Please note that item number 541 was inadvertently omitted from this finding aid.

Immediate Source of Acquisition

Gift of Martha Hale Shackford; received: 1942.

2019M-113. Purchased with funds from the Thomas W. Streeter fund, 2019.

Title
Cartland family. Cartland family papers, 1823-1913 (MS Am 1752): Guide.
Author
Houghton Library, Harvard College Library
Language of description
und
EAD ID
hou00353

Repository Details

Part of the Houghton Library Repository

Houghton Library is Harvard College's principal repository for rare books and manuscripts, archives, and more. Houghton Library's collections represent the scope of human experience from ancient Egypt to twenty-first century Cambridge. With strengths primarily in North American and European history, literature, and culture, collections range in media from printed books and handwritten manuscripts to maps, drawings and paintings, prints, posters, photographs, film and audio recordings, and digital media, as well as costumes, theater props, and a wide range of other objects.
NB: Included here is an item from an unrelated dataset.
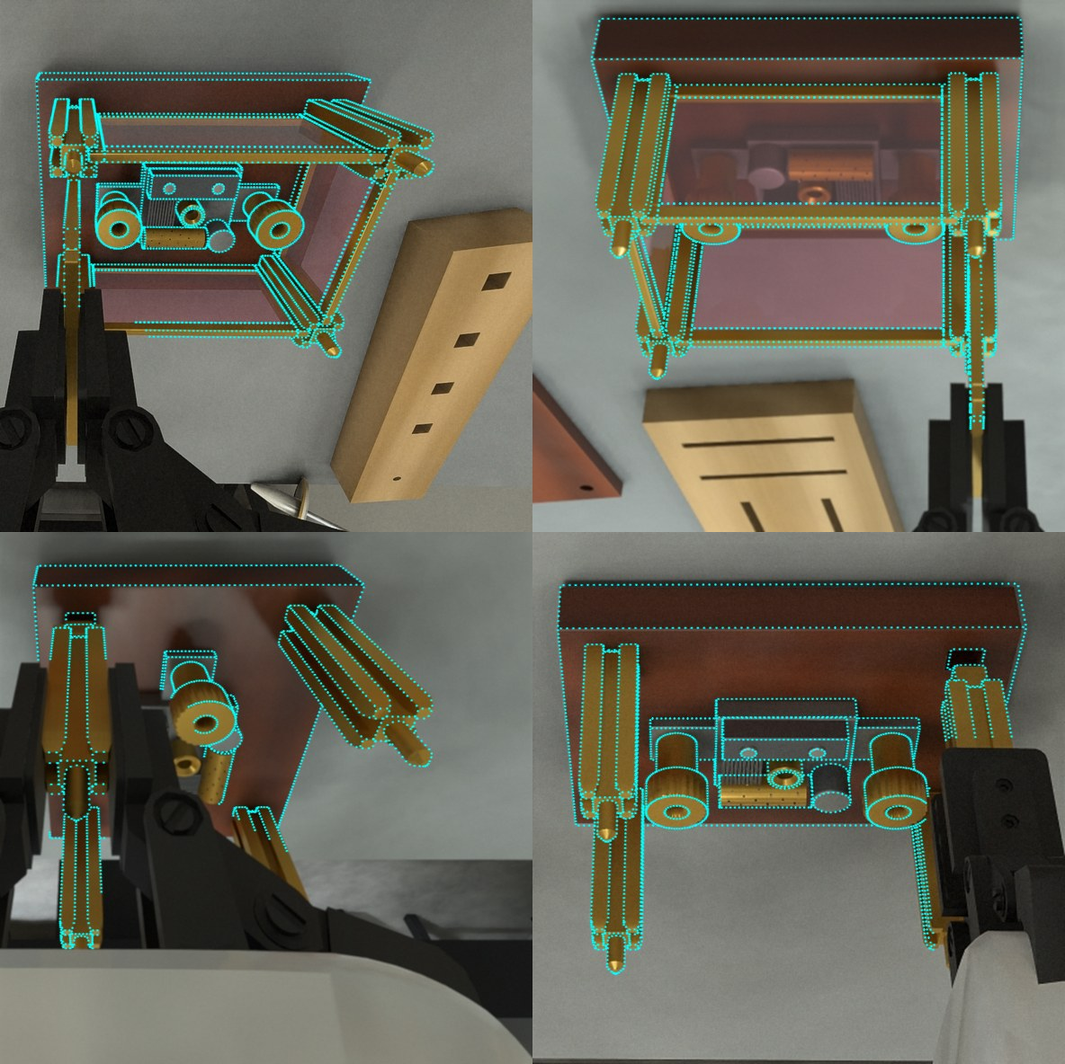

Houghton Library has historically focused on collecting the written record of European and Eurocentric North American culture, yet it holds a large and diverse number of primary sources valuable for research on the languages, culture and history of indigenous peoples of the Americas, Africa, Asia and Oceania.

Houghton Library’s Reading Room is free and open to all who wish to use the library’s collections.